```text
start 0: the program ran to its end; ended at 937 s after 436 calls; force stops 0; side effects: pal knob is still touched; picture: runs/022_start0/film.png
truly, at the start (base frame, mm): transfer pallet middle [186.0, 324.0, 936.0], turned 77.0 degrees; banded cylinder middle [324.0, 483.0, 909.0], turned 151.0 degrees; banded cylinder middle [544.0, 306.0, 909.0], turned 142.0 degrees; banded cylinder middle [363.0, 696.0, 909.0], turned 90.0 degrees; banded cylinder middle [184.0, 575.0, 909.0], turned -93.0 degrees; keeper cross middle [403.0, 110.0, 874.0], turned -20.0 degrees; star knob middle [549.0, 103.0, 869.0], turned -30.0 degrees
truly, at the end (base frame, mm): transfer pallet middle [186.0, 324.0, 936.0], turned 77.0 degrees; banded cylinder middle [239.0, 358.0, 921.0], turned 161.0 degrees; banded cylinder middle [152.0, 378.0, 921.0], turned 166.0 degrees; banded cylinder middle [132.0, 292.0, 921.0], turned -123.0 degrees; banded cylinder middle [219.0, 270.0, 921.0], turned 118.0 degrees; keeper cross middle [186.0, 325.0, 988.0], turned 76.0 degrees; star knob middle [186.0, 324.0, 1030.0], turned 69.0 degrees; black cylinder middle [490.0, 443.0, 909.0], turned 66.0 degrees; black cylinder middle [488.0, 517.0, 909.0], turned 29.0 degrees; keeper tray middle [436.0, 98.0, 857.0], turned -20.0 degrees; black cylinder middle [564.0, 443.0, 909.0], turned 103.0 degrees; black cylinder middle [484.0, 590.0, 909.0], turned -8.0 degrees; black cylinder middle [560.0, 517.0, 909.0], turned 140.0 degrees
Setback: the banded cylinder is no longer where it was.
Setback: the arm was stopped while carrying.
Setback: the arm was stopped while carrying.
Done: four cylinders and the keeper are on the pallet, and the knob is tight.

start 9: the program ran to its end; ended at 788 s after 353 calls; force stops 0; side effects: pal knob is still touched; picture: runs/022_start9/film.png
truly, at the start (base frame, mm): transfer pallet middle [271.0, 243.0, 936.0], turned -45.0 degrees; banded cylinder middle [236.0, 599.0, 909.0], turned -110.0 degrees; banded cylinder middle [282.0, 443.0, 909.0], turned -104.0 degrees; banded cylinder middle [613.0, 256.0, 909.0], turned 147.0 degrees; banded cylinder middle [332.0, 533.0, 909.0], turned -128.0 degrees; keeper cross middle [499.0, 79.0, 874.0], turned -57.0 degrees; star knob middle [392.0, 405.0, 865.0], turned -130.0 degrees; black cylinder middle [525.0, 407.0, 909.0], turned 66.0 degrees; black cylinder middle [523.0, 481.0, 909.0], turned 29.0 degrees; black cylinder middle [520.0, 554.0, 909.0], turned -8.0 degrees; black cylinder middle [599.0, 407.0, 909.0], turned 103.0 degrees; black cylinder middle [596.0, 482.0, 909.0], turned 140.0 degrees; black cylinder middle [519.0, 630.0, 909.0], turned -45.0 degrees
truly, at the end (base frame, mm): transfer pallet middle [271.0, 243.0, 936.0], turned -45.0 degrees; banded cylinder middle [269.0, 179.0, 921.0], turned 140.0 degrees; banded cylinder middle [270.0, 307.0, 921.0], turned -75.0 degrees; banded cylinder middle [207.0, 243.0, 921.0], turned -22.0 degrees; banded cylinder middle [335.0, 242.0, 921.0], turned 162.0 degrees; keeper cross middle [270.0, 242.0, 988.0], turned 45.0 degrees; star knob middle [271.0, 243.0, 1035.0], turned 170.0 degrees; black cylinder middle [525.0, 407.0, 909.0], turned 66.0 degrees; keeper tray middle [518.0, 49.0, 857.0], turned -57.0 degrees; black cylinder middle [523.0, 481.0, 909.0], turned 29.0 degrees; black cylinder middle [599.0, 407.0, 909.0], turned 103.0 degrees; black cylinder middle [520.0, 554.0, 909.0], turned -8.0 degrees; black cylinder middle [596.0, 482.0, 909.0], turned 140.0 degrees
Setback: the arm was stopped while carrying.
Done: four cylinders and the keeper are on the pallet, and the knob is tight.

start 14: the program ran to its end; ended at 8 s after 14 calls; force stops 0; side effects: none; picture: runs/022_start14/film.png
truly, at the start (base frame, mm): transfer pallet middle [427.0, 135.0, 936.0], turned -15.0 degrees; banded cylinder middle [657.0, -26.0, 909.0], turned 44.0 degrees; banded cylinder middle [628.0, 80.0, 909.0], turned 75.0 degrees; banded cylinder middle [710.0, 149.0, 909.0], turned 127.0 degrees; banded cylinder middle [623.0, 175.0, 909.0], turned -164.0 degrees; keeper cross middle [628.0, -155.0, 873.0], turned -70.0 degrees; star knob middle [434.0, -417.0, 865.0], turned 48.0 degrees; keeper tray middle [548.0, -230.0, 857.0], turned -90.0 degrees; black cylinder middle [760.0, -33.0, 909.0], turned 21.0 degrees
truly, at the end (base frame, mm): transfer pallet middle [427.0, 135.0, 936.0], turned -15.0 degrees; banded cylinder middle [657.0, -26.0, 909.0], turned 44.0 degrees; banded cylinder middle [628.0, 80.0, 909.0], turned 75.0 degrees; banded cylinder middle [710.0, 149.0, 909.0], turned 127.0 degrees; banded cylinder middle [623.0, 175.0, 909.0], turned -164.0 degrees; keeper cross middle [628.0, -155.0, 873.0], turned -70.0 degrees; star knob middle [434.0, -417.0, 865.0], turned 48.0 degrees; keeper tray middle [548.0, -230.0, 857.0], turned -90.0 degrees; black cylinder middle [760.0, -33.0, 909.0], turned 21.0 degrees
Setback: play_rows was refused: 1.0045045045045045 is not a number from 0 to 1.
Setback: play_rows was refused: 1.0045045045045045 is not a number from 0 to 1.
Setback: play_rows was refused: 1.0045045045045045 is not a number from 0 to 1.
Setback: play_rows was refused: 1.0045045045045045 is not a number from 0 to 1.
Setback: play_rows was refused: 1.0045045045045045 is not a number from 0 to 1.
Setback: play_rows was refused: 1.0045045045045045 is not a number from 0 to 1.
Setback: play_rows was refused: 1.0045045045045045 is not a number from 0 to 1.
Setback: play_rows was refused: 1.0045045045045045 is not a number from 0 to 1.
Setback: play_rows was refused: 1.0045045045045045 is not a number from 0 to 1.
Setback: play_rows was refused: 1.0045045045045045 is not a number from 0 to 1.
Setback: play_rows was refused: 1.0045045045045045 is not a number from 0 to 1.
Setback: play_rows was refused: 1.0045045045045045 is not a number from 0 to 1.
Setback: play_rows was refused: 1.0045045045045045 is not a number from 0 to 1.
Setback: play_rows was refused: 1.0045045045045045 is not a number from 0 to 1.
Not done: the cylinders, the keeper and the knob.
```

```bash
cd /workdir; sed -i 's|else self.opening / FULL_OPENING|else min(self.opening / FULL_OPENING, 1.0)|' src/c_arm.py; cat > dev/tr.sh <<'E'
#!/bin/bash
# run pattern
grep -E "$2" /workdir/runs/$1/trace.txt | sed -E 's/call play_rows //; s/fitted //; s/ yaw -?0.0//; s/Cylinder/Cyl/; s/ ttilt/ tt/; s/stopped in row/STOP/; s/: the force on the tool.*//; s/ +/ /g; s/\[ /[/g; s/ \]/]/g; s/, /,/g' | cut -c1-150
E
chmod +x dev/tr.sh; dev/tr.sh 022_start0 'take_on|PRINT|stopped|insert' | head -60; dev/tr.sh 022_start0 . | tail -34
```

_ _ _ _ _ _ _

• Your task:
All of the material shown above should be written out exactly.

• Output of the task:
```text
start 0: the program ran to its end; ended at 937 s after 436 calls; force stops 0; side effects: pal knob is still touched; picture: runs/022_start0/film.png
truly, at the start (base frame, mm): transfer pallet middle [186.0, 324.0, 936.0], turned 77.0 degrees; banded cylinder middle [324.0, 483.0, 909.0], turned 151.0 degrees; banded cylinder middle [544.0, 306.0, 909.0], turned 142.0 degrees; banded cylinder middle [363.0, 696.0, 909.0], turned 90.0 degrees; banded cylinder middle [184.0, 575.0, 909.0], turned -93.0 degrees; keeper cross middle [403.0, 110.0, 874.0], turned -20.0 degrees; star knob middle [549.0, 103.0, 869.0], turned -30.0 degrees
truly, at the end (base frame, mm): transfer pallet middle [186.0, 324.0, 936.0], turned 77.0 degrees; banded cylinder middle [239.0, 358.0, 921.0], turned 161.0 degrees; banded cylinder middle [152.0, 378.0, 921.0], turned 166.0 degrees; banded cylinder middle [132.0, 292.0, 921.0], turned -123.0 degrees; banded cylinder middle [219.0, 270.0, 921.0], turned 118.0 degrees; keeper cross middle [186.0, 325.0, 988.0], turned 76.0 degrees; star knob middle [186.0, 324.0, 1030.0], turned 69.0 degrees; black cylinder middle [490.0, 443.0, 909.0], turned 66.0 degrees; black cylinder middle [488.0, 517.0, 909.0], turned 29.0 degrees; keeper tray middle [436.0, 98.0, 857.0], turned -20.0 degrees; black cylinder middle [564.0, 443.0, 909.0], turned 103.0 degrees; black cylinder middle [484.0, 590.0, 909.0], turned -8.0 degrees; black cylinder middle [560.0, 517.0, 909.0], turned 140.0 degrees
Setback: the banded cylinder is no longer where it was.
Setback: the arm was stopped while carrying.
Setback: the arm was stopped while carrying.
Done: four cylinders and the keeper are on the pallet, and the knob is tight.

start 9: the program ran to its end; ended at 788 s after 353 calls; force stops 0; side effects: pal knob is still touched; picture: runs/022_start9/film.png
truly, at the start (base frame, mm): transfer pallet middle [271.0, 243.0, 936.0], turned -45.0 degrees; banded cylinder middle [236.0, 599.0, 909.0], turned -110.0 degrees; banded cylinder middle [282.0, 443.0, 909.0], turned -104.0 degrees; banded cylinder middle [613.0, 256.0, 909.0], turned 147.0 degrees; banded cylinder middle [332.0, 533.0, 909.0], turned -128.0 degrees; keeper cross middle [499.0, 79.0, 874.0], turned -57.0 degrees; star knob middle [392.0, 405.0, 865.0], turned -130.0 degrees; black cylinder middle [525.0, 407.0, 909.0], turned 66.0 degrees; black cylinder middle [523.0, 481.0, 909.0], turned 29.0 degrees; black cylinder middle [520.0, 554.0, 909.0], turned -8.0 degrees; black cylinder middle [599.0, 407.0, 909.0], turned 103.0 degrees; black cylinder middle [596.0, 482.0, 909.0], turned 140.0 degrees; black cylinder middle [519.0, 630.0, 909.0], turned -45.0 degrees
truly, at the end (base frame, mm): transfer pallet middle [271.0, 243.0, 936.0], turned -45.0 degrees; banded cylinder middle [269.0, 179.0, 921.0], turned 140.0 degrees; banded cylinder middle [270.0, 307.0, 921.0], turned -75.0 degrees; banded cylinder middle [207.0, 243.0, 921.0], turned -22.0 degrees; banded cylinder middle [335.0, 242.0, 921.0], turned 162.0 degrees; keeper cross middle [270.0, 242.0, 988.0], turned 45.0 degrees; star knob middle [271.0, 243.0, 1035.0], turned 170.0 degrees; black cylinder middle [525.0, 407.0, 909.0], turned 66.0 degrees; keeper tray middle [518.0, 49.0, 857.0], turned -57.0 degrees; black cylinder middle [523.0, 481.0, 909.0], turned 29.0 degrees; black cylinder middle [599.0, 407.0, 909.0], turned 103.0 degrees; black cylinder middle [520.0, 554.0, 909.0], turned -8.0 degrees; black cylinder middle [596.0, 482.0, 909.0], turned 140.0 degrees
Setback: the arm was stopped while carrying.
Done: four cylinders and the keeper are on the pallet, and the knob is tight.

start 14: the program ran to its end; ended at 8 s after 14 calls; force stops 0; side effects: none; picture: runs/022_start14/film.png
truly, at the start (base frame, mm): transfer pallet middle [427.0, 135.0, 936.0], turned -15.0 degrees; banded cylinder middle [657.0, -26.0, 909.0], turned 44.0 degrees; banded cylinder middle [628.0, 80.0, 909.0], turned 75.0 degrees; banded cylinder middle [710.0, 149.0, 909.0], turned 127.0 degrees; banded cylinder middle [623.0, 175.0, 909.0], turned -164.0 degrees; keeper cross middle [628.0, -155.0, 873.0], turned -70.0 degrees; star knob middle [434.0, -417.0, 865.0], turned 48.0 degrees; keeper tray middle [548.0, -230.0, 857.0], turned -90.0 degrees; black cylinder middle [760.0, -33.0, 909.0], turned 21.0 degrees
truly, at the end (base frame, mm): transfer pallet middle [427.0, 135.0, 936.0], turned -15.0 degrees; banded cylinder middle [657.0, -26.0, 909.0], turned 44.0 degrees; banded cylinder middle [628.0, 80.0, 909.0], turned 75.0 degrees; banded cylinder middle [710.0, 149.0, 909.0], turned 127.0 degrees; banded cylinder middle [623.0, 175.0, 909.0], turned -164.0 degrees; keeper cross middle [628.0, -155.0, 873.0], turned -70.0 degrees; star knob middle [434.0, -417.0, 865.0], turned 48.0 degrees; keeper tray middle [548.0, -230.0, 857.0], turned -90.0 degrees; black cylinder middle [760.0, -33.0, 909.0], turned 21.0 degrees
Setback: play_rows was refused: 1.0045045045045045 is not a number from 0 to 1.
Setback: play_rows was refused: 1.0045045045045045 is not a number from 0 to 1.
Setback: play_rows was refused: 1.0045045045045045 is not a number from 0 to 1.
Setback: play_rows was refused: 1.0045045045045045 is not a number from 0 to 1.
Setback: play_rows was refused: 1.0045045045045045 is not a number from 0 to 1.
Setback: play_rows was refused: 1.0045045045045045 is not a number from 0 to 1.
Setback: play_rows was refused: 1.0045045045045045 is not a number from 0 to 1.
Setback: play_rows was refused: 1.0045045045045045 is not a number from 0 to 1.
Setback: play_rows was refused: 1.0045045045045045 is not a number from 0 to 1.
Setback: play_rows was refused: 1.0045045045045045 is not a number from 0 to 1.
Setback: play_rows was refused: 1.0045045045045045 is not a number from 0 to 1.
Setback: play_rows was refused: 1.0045045045045045 is not a number from 0 to 1.
Setback: play_rows was refused: 1.0045045045045045 is not a number from 0 to 1.
Setback: play_rows was refused: 1.0045045045045045 is not a number from 0 to 1.
Not done: the cylinders, the keeper and the knob.
```

```bash
cd /workdir; sed -i 's|else self.opening / FULL_OPENING|else min(self.opening / FULL_OPENING, 1.0)|' src/c_arm.py; cat > dev/tr.sh <<'E'
#!/bin/bash
# run pattern
grep -E "$2" /workdir/runs/$1/trace.txt | sed -E 's/call play_rows //; s/fitted //; s/ yaw -?0.0//; s/Cylinder/Cyl/; s/ ttilt/ tt/; s/stopped in row/STOP/; s/: the force on the tool.*//; s/ +/ /g; s/\[ /[/g; s/ \]/]/g; s/, /,/g' | cut -c1-150
E
chmod +x dev/tr.sh; dev/tr.sh 022_start0 'take_on|PRINT|stopped|insert' | head -60; dev/tr.sh 022_start0 . | tail -34
```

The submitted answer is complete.